Agostino Zoppo Italian

Not on view

Although the Sibyl is inferior to the Chronos, there is no doubt that they are products of the same modeler and founder. Of the two, the Sibyl has been known longer, having circulated in the market as a work of Bertoldo di Giovanni, who certainly would have disowned it on grounds of quality.[1] Fashioned on semicircular self-bases as high reliefs with open backs, the figures have rather stubby proportions, with deep Vs excavated in their draperies. They are identical in function and facture to paired relief statuettes of Eternity and Minerva on Agostino Zoppo’s wall monument to the ancient historian Livy in the Salone of the Palazzo della Ragione, Padua (fig. 32a).[2] They are so alike that one can easily postulate their assuming similar positions on another Paduan monument, perhaps to one of the distinguished Renaissance humanists who abounded there. The meanings they transmitted would have been, for Chronos, the embodiment of Time in the form of a winged graybeard leaning on a crutch, and of Oracle in the person of a Sibyl looking up from her book.[3]

When the Chronos was sold in 1997, it was attributed to the circle of Francesco Segala on the basis of its resemblance to Segala’s large bronze statuette of Saint Catherine, documented to 1564, that crowns the holy-water basin in the Basilica di Sant’Antonio, Padua.[4] She shares with the Chronos insubstantial shoulders, huge hands, and gently meandering cloth folds. Both Zoppo and Segala were in the entourage of Jacopo Sansovino, the Florentine who revolutionized sculpture in Venice. These men, with Tiziano Minio and Danese Cattaneo, collaborated with Sansovino in Venice, notably on the well-documented bronze sacristy door with its relief of the Resurrection in the Basilica of San Marco (1546–72).[5] Zoppo’s role was that of founder of figural passages in the doorframe. The Sansovino team dispersed before his death in 1570, all of them landing in Padua and overlapping in their work there. Zoppo and Segala reappear together in documents with some regularity; indeed, their stylistic differences have not all been clearly delineated.

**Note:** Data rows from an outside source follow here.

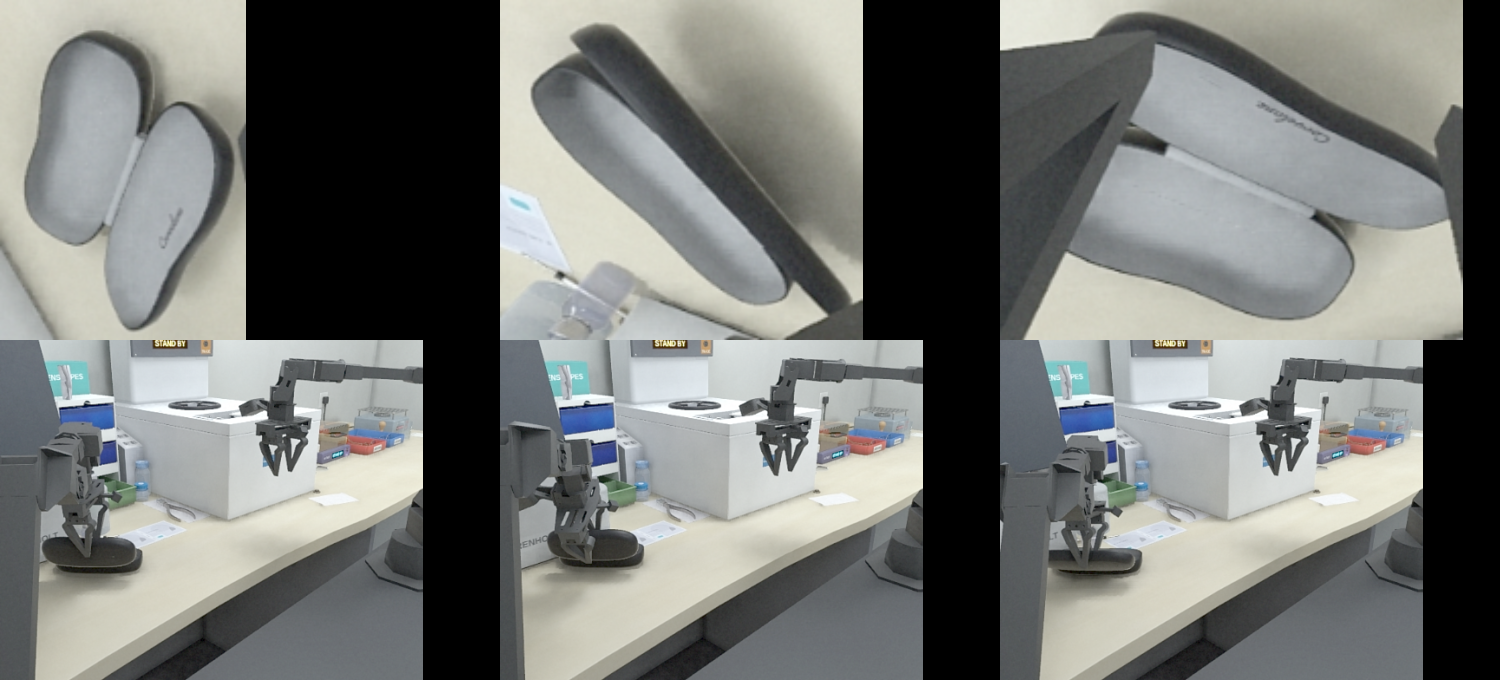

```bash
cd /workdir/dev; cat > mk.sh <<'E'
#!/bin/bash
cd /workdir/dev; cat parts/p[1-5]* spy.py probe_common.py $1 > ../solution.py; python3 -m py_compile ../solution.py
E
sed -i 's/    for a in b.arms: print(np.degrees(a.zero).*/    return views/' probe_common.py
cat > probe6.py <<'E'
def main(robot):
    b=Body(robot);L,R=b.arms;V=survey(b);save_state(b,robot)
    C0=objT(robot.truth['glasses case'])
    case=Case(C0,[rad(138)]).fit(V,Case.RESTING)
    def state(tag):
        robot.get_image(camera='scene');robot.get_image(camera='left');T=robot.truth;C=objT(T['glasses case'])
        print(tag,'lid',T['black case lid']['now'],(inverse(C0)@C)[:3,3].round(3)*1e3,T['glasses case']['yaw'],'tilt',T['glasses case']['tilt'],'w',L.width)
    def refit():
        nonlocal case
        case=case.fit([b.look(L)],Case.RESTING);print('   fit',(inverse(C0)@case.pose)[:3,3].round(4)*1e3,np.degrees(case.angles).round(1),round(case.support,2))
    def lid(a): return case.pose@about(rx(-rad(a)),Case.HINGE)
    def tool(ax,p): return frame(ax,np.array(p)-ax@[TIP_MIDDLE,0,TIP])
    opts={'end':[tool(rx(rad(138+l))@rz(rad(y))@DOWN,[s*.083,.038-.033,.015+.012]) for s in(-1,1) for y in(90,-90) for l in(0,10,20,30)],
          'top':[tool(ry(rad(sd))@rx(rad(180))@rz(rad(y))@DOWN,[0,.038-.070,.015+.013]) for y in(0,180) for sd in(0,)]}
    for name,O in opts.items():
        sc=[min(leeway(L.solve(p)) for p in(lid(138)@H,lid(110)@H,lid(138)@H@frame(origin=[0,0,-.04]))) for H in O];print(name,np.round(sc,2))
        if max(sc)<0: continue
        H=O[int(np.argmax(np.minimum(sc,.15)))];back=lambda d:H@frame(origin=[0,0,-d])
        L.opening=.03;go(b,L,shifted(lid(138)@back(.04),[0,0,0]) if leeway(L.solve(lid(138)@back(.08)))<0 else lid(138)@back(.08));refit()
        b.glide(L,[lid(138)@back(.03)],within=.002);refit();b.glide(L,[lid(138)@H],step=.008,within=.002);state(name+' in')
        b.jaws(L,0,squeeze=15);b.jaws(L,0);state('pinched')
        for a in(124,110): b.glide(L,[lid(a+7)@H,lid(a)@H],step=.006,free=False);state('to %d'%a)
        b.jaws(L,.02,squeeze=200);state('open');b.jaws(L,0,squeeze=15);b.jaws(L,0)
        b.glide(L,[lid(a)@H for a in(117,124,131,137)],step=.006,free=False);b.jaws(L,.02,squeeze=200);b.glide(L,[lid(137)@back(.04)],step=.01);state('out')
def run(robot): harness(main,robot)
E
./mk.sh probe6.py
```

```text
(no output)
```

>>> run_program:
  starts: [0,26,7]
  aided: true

As undeniable as a general connection with Segala’s Saint Catherine may be, our relief statuettes are yet closer to those of Zoppo on the Livy monument of 1547. The hands are even bigger and the draperies even freer, revealing little of the anatomies beneath them. Moreover, the painterly surfaces exhibit plastic equivalents of impasto and even scumbling, creating an excitement of surface that is only augmented by a haphazard lost-wax technique. There seems to have been no chasing subsequent to the wax modeling. The top of the proper right wing of the Chronos is ragged and missing in places, which would not have been noticeable in the shadow of a niche. The backs of both are filled with remains of clay and plaster for mounting in said niche (fig. 32b).[6]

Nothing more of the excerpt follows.